It isn't that the other answers are incorrect, per se, it is just that I think a more clear pedagogically oriented answer can be provided.
There are two commonly used Tukey's test in this type of situation. Tukey's HSD and Tukey's LSD. The LSD is less conservative than the HSD, similar to a full combinations of t-tests being performed in parallel. As you might imagine based on this description the LSD does not control for familywise error rate; the HSD does. So a lot hinges on which Tukey's test you are using. If you are using LSD, current tradition dictates you probably shouldn't be. If you are using HSD, we can keep going down this road.
In regards to your first question: "Is this relevant given that ANOVA has already established that there is no significant interaction effect between Species and Density?"...
Most 'ANOVA tradition' dictates that you not use either post-hoc unless a statistically significant effect has been found. An exception to this 'rule' is that tradition allows that if you had a good reason to compare groups at the outset before you looked at your data, you could simply do a t-test between those groups without controlling for familywise error rate. Also, if there was a good reason to compare one to many, there is a post hoc specifically for that approach (the name escapes me at the moment).
However, there is no denying that eyeballing your data you are seeing that the DV for Species A at a density of 0 is noticeably larger than the other combinations. So, you should mediate on this a little further. Do the DV means look different enough to you to be remarkable? What if you consider the degree of error in your measurements (e.g. (don't quote me I'm talking off the cuff) but, I think that sqrt MSE will give you an idea of what the ANOVA shrunken error)? Regardless, traditional approaches to ANOVA will not let you make any claims about this cell of the design versus the others or declare that they are significant; nevertheless, some fields are okay with you speculating based on non-significant effects. Your advisor, peers, and previous journal articles will give you an idea of how much rope you have in making your claims and observations.
For my part, I believe that now that you've looked at the data and are making decisions about how to proceed that you are on shaky ground in terms of having p-values that are directly meaningful. Ideally, you'd run the study again, this time with an a priori intent to check Species A at Density 0 against the other cells of your design. An alternative approach would be to use less familiar statistical methods that don't require you to plan your analyses ahead of time (e.g. Bayesian). But those beliefs of mine are a matter of opinion, so allow me to drift back to the facts.
Let's go on to your second question: "Why would there be significant differences in Tukeys if ANOVA says there is no interaction effect in the first place?"

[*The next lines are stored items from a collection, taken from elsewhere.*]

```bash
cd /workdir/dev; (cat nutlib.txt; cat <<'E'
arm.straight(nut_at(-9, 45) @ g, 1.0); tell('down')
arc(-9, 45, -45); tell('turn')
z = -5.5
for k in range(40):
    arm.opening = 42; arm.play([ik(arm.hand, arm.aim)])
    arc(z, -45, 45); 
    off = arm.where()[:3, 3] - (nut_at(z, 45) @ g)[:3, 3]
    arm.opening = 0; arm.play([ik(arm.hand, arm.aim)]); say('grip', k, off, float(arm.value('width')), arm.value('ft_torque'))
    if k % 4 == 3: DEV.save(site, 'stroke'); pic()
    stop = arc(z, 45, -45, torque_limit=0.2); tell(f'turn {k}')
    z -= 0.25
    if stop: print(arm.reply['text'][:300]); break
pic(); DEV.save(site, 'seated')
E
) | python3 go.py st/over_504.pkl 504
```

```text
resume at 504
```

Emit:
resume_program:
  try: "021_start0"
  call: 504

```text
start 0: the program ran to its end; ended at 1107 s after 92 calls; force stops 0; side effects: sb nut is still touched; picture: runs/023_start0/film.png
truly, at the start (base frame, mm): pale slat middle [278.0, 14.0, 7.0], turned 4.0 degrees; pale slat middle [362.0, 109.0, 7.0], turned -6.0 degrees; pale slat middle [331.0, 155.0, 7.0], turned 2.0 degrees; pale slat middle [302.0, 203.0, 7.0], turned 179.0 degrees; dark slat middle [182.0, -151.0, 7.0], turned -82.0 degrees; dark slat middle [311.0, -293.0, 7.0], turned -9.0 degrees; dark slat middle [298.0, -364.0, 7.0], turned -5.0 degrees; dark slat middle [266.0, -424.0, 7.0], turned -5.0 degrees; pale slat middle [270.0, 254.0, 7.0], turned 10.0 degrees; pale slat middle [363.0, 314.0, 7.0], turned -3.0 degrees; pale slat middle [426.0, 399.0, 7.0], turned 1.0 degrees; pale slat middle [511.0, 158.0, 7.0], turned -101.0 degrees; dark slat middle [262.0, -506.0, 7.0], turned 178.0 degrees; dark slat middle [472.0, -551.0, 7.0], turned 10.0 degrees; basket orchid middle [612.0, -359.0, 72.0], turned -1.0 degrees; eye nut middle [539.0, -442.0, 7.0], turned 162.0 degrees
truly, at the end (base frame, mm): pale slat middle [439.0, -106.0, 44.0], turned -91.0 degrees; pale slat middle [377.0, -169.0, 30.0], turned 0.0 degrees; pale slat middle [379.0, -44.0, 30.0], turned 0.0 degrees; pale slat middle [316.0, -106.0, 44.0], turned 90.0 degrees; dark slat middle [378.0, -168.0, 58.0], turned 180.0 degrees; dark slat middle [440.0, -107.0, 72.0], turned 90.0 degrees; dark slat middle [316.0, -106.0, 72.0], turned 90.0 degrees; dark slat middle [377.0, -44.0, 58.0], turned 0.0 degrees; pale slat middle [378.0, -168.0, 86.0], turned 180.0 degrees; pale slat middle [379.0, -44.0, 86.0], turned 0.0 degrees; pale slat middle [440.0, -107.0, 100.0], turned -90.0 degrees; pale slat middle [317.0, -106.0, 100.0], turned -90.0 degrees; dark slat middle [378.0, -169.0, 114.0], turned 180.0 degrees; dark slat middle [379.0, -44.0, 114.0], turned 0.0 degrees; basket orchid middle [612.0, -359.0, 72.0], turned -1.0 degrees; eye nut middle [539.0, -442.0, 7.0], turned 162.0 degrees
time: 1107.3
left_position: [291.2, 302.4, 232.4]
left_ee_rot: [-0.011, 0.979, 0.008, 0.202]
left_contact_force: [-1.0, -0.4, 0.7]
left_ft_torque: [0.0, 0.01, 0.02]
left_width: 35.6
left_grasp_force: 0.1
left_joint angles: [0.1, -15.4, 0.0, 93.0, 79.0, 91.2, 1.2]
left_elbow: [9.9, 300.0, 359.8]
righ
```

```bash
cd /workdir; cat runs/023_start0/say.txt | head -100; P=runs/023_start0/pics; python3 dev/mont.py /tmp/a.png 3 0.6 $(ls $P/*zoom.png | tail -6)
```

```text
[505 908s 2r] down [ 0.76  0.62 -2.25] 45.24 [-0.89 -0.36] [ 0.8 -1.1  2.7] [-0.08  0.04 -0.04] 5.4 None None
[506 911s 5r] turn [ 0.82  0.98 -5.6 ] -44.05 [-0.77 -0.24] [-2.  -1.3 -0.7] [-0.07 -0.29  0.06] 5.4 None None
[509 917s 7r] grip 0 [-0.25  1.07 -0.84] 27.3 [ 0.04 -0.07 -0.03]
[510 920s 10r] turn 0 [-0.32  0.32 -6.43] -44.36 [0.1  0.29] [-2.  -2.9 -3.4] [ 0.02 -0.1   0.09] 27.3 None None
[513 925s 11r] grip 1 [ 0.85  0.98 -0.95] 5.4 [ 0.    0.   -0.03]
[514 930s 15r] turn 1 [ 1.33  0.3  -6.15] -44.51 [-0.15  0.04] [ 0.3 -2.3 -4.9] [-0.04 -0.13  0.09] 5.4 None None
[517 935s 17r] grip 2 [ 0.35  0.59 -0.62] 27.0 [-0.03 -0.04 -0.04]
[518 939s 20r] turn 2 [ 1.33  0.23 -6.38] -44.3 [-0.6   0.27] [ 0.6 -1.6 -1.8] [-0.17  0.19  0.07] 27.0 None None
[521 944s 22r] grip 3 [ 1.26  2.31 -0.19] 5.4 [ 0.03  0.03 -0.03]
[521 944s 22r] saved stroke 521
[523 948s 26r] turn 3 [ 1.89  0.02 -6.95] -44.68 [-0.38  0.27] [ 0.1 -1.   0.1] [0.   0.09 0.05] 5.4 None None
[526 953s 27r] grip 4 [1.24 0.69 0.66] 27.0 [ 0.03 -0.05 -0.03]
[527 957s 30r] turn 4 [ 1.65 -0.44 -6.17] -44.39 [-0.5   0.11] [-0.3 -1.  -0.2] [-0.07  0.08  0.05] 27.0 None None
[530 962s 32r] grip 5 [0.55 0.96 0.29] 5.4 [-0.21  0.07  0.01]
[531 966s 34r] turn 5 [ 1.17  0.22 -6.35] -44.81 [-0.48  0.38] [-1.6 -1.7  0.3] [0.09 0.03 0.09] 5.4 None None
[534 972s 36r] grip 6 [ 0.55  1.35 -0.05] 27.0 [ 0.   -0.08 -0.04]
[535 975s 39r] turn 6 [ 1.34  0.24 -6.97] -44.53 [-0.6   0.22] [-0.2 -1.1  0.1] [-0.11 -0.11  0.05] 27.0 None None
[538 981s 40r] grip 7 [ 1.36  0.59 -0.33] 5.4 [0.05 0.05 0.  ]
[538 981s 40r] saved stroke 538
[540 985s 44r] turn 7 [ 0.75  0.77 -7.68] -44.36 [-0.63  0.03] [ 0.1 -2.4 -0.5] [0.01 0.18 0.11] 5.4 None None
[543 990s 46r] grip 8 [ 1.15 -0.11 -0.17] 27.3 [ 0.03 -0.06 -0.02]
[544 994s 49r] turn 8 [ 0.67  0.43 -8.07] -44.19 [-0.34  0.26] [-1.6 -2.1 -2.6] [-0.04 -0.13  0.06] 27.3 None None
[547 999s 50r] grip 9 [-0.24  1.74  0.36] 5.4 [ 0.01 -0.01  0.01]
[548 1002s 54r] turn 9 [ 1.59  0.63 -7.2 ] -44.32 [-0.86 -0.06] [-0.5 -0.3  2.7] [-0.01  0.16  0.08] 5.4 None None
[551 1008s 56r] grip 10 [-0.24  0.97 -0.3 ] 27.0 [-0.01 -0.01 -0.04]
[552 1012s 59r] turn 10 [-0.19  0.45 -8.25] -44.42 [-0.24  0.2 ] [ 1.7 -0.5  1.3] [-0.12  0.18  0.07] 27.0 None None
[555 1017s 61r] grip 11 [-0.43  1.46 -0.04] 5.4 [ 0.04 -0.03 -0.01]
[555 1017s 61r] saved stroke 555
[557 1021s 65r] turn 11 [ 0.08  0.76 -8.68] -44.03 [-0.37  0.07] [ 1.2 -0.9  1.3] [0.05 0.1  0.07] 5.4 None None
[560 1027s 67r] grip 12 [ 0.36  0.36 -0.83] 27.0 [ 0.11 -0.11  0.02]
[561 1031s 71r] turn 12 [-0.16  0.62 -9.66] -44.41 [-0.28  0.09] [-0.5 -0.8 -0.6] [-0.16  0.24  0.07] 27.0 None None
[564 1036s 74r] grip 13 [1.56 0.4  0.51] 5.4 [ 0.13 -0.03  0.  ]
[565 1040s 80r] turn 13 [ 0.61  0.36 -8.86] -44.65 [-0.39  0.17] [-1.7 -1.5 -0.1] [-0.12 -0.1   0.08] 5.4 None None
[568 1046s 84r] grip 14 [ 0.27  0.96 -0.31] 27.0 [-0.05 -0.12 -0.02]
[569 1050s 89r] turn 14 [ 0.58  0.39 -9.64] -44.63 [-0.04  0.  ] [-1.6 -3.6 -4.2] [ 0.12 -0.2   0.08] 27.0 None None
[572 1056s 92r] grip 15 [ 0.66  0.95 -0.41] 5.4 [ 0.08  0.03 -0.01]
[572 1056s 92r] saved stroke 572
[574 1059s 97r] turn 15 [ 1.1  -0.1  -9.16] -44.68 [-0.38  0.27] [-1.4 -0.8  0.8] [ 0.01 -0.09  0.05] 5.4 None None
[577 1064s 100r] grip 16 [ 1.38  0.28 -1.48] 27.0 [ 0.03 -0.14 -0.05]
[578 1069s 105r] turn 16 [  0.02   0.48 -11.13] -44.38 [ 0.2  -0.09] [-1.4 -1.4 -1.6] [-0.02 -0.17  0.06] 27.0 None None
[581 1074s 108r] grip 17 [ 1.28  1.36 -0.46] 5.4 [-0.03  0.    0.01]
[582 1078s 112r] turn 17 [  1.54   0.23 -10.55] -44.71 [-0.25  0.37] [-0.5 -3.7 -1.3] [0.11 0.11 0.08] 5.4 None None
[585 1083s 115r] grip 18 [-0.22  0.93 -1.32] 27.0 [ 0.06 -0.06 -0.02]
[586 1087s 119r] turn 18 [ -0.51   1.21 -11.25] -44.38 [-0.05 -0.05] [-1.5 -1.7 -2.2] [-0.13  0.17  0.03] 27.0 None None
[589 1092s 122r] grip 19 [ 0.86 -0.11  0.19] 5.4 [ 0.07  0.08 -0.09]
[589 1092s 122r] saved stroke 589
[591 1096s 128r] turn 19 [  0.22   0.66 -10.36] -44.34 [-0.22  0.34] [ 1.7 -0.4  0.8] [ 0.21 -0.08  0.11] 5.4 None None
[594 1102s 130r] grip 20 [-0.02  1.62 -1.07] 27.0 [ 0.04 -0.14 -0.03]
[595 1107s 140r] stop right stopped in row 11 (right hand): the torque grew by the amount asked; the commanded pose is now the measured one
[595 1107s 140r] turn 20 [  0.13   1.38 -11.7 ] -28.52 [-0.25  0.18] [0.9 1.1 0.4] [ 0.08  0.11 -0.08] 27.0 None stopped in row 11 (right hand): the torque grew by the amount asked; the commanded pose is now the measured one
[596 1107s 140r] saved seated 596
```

This is one that even some seasoned scientists don't understand. Here is my shot at an explanation... the observed deviance between two cells that are maximally different relative to the grand mean will be on average higher than the observed deviance for four cells, three of which are very similar, relative to the grand mean. In short, the more cells you have that are similar in an interaction, the less likely you are to observe an statistically interaction even if a few cells /do/ reflect an interaction. I suspect your primary problem is that you used Tukey's LSD. Otherwise, the problem may be as jgstat suggested
This is unlikely to be your primary problem here because you have a pretty simple 2x2 design. I think your problem is probably that you used Tukey's LSD and so the differences between two cells happened to pop-out but that by-and-large the cells are mostly similar.